Greenspan told the commission that he warned in 2004 of the perils of Fannie Mae and Freddie Mac’s decision to gorge on toxic loans, which the two government-sponsored corporations bought from lenders and securitized. This was the same Greenspan who told 60 Minutes in 2007 that he “had no notion of how significant [Fannie and Freddie] had become until very late.” So he both knew and didn’t know about the looming threat of Fannie and Freddie’s toxic mortgage binge.

Greenspan even sought to revise the history of how his own Ayn Rand-inspired, free-market philosophy had impacted the Fed under his tenure. Under questioning from commission member Brooksley Born, the former Commodity Futures Trading Commission chairwoman who famously battled the Clinton-era deregulation hawks, Greenspan said his own worldview didn’t enter the equation; he merely enforced the laws Congress had put in place. Yet it was Greenspan, revered as an economic oracle during the 1990s and early 2000s, who publicly supported the Gramm-Leach-Bliley Act, a historic piece of deregulation that scrapped the Glass-Steagall Act’s firewall between commercial banks and investment firms and allowed a veritable Wild West to emerge for risky finacial products like derivatives. In 2000, Greenspan also argued that regulation of derivatives, which played a major role in wreaking havoc on the global economy, was unnecessary.

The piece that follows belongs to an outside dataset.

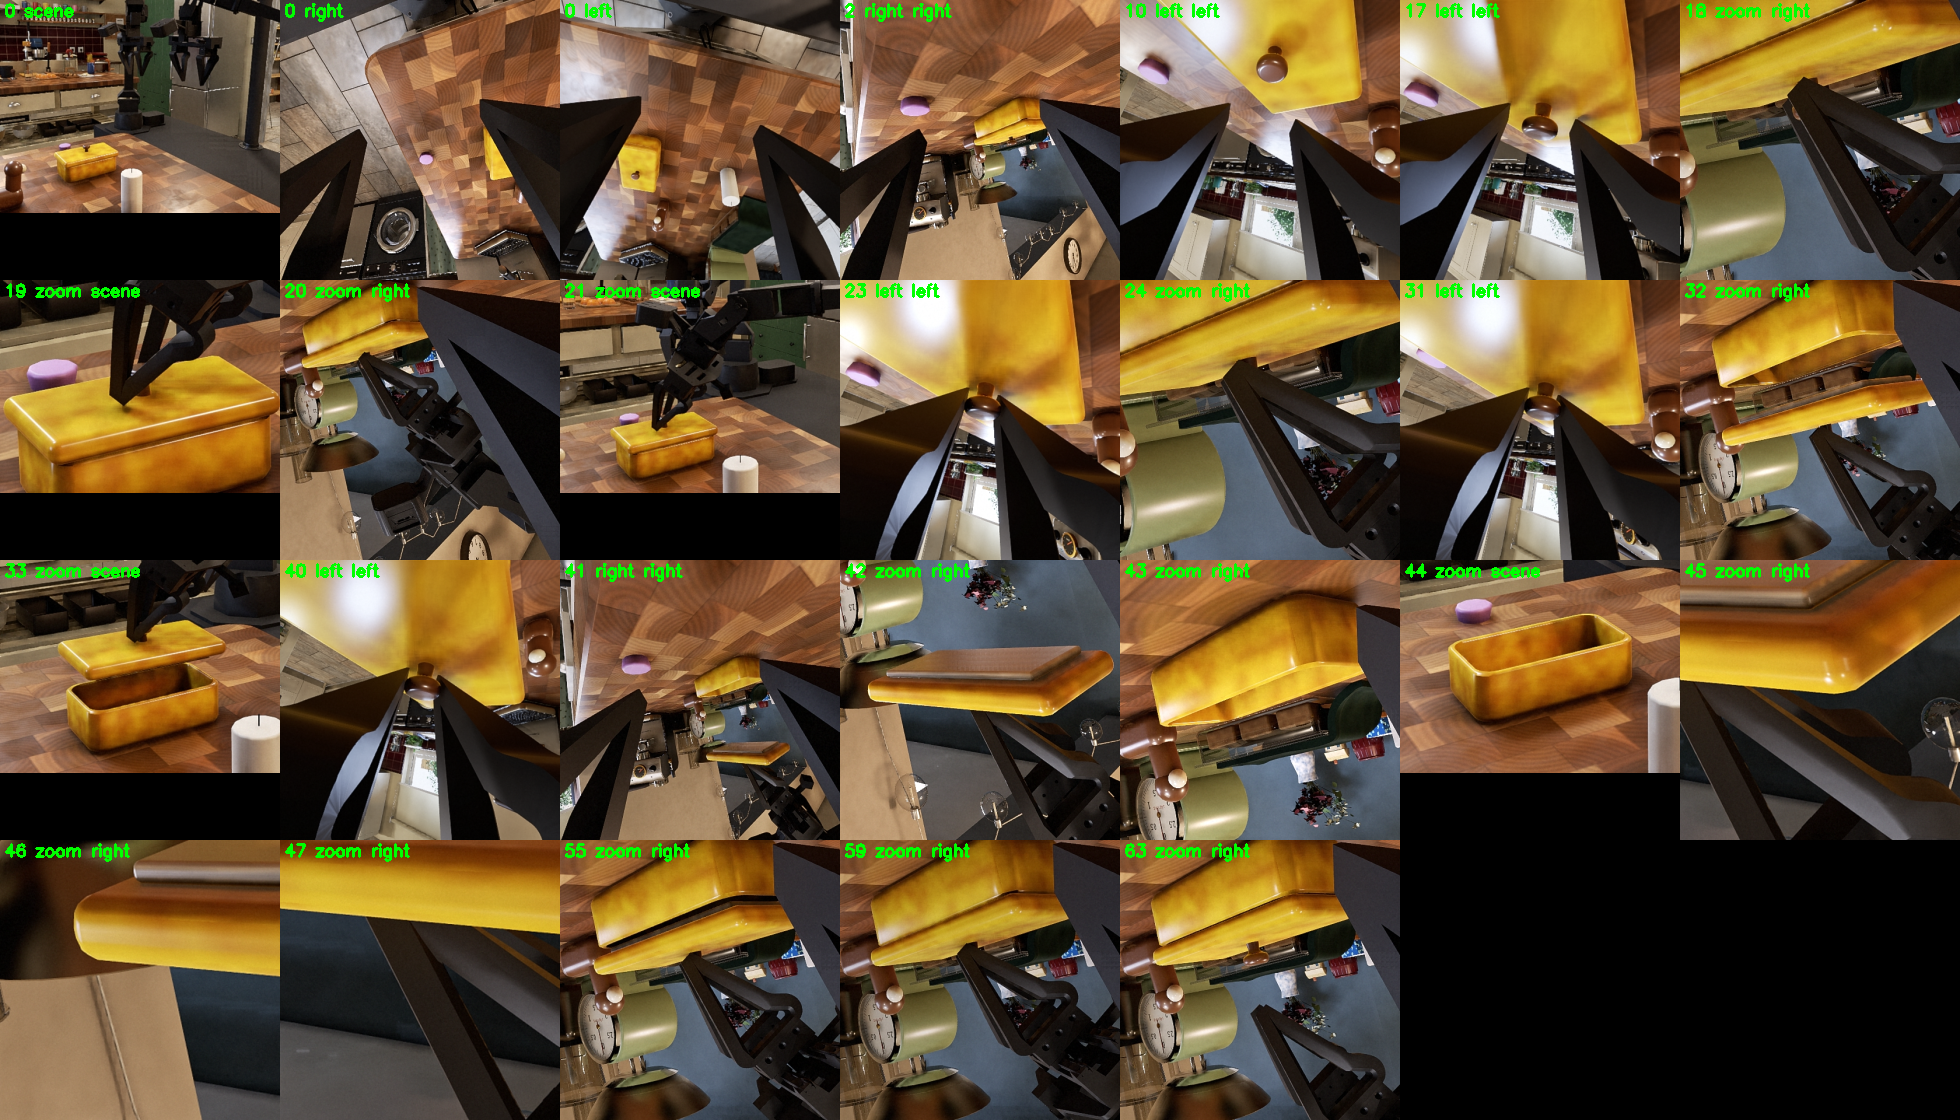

Greenspan hasn’t been entirely unrepentant. In September 2008, he conceded he’d been wrong about the free market, that he’d found a “flaw” in his way of thinking. Since then, however, he’s sought to whitewash the history of the Federal Reserve under his guidance and recast his two decades at the helm of the central bank in a far more favorable light. But critics, including Born, aren’t buying it. “The Fed utterly failed to prevent the financial crisis,” she said on Wednesday. “Failed to prevent the housing bubble, failed to prevent the predatory lending scandal.”